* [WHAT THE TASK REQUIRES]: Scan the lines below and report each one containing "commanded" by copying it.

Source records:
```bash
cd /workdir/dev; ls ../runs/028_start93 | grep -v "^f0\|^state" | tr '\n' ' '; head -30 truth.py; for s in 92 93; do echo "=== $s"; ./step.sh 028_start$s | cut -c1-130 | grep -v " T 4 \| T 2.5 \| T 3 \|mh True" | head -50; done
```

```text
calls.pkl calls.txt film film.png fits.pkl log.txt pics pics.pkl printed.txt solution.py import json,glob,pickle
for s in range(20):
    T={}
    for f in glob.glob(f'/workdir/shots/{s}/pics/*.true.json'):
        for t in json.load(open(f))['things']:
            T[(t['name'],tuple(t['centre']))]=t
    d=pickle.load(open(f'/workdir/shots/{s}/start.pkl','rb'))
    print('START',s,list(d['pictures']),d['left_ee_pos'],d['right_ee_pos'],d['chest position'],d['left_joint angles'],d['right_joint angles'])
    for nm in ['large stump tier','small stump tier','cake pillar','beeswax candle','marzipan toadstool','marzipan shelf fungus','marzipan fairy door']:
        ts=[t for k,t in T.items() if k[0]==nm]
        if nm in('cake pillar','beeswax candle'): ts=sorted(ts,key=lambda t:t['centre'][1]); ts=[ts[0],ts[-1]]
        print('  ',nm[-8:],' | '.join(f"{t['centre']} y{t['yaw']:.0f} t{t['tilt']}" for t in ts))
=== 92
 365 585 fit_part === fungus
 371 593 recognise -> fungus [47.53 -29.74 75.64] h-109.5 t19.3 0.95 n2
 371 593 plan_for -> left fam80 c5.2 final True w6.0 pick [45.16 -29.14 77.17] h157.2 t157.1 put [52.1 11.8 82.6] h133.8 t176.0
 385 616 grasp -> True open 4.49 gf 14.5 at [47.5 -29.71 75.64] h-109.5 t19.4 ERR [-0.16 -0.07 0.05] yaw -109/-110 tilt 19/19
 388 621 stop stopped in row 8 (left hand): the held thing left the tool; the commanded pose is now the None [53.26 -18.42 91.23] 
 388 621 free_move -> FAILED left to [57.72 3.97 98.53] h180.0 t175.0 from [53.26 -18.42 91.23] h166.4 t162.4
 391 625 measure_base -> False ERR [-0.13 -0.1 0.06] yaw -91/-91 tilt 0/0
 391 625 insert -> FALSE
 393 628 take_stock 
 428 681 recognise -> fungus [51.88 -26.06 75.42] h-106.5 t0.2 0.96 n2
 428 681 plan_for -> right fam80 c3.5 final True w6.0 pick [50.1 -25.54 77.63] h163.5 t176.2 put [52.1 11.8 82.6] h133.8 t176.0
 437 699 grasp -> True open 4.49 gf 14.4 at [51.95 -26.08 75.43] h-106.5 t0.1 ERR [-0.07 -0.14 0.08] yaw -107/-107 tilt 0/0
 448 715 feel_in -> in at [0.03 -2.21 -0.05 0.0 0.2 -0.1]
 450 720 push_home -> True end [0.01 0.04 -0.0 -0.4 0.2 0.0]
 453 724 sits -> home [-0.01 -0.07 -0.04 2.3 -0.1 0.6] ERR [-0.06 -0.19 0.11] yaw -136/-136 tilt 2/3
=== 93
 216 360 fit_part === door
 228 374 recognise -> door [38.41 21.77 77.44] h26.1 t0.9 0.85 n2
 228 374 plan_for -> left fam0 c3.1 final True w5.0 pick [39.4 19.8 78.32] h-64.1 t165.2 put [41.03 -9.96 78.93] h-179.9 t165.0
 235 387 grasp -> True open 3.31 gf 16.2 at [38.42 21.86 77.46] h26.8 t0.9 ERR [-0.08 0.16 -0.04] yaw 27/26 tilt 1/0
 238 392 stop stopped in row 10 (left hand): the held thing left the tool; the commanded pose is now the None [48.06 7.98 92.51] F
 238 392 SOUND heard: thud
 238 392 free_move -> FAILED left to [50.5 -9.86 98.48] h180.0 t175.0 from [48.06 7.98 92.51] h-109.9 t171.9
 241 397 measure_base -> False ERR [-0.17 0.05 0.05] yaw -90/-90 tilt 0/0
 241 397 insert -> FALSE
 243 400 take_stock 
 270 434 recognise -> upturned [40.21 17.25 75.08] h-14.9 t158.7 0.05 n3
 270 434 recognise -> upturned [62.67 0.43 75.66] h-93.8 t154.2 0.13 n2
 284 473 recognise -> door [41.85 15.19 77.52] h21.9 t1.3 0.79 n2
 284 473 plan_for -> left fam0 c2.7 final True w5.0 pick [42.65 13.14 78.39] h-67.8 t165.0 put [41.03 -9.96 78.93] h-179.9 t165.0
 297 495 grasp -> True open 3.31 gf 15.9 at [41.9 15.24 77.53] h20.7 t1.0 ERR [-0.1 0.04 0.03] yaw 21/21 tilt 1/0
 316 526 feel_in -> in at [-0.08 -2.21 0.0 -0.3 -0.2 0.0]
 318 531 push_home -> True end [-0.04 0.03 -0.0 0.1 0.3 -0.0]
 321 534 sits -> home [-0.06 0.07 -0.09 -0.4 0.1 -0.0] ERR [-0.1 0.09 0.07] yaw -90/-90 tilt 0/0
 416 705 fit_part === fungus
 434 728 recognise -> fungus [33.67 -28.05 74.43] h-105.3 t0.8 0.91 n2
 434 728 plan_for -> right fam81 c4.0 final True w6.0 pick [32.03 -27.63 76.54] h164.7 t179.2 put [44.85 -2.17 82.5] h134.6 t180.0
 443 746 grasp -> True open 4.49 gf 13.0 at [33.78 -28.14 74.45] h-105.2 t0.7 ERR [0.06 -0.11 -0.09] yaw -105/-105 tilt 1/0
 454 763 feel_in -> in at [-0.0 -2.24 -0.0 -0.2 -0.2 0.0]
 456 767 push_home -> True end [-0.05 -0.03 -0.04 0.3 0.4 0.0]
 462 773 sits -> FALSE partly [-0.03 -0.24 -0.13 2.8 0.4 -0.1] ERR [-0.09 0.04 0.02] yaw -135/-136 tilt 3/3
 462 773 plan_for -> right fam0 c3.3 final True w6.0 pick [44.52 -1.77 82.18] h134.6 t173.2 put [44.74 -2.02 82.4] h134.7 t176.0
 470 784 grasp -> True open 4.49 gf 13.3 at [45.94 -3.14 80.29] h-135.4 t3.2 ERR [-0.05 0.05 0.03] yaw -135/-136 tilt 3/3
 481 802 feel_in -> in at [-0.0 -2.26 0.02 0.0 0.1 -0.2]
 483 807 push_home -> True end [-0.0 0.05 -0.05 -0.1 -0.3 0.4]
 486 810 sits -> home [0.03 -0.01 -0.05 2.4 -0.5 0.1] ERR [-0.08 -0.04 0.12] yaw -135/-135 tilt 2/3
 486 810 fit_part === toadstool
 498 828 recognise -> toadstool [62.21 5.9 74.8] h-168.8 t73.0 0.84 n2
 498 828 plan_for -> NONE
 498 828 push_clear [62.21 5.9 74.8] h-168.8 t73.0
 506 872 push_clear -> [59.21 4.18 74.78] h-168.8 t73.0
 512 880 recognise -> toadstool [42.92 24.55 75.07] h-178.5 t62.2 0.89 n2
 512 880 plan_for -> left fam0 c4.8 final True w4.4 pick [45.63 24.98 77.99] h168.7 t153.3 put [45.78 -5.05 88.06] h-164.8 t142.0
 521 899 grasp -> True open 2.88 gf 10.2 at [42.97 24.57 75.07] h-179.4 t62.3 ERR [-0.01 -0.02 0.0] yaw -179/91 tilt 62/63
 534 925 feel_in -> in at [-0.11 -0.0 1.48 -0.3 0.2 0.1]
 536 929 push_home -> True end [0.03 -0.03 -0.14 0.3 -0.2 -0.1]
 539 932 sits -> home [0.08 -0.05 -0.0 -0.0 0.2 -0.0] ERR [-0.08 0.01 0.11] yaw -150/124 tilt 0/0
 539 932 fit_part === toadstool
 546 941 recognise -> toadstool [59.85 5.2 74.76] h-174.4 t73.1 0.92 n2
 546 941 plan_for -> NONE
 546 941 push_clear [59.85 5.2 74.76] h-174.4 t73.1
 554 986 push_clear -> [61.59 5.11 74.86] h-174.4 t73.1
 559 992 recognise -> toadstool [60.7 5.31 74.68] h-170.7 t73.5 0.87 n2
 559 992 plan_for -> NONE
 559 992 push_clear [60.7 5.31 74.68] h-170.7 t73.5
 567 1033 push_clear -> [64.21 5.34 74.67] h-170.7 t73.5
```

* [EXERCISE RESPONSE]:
 388 621 stop stopped in row 8 (left hand): the held thing left the tool; the commanded pose is now the None [53.26 -18.42 91.23] 
 238 392 stop stopped in row 10 (left hand): the held thing left the tool; the commanded pose is now the None [48.06 7.98 92.51] F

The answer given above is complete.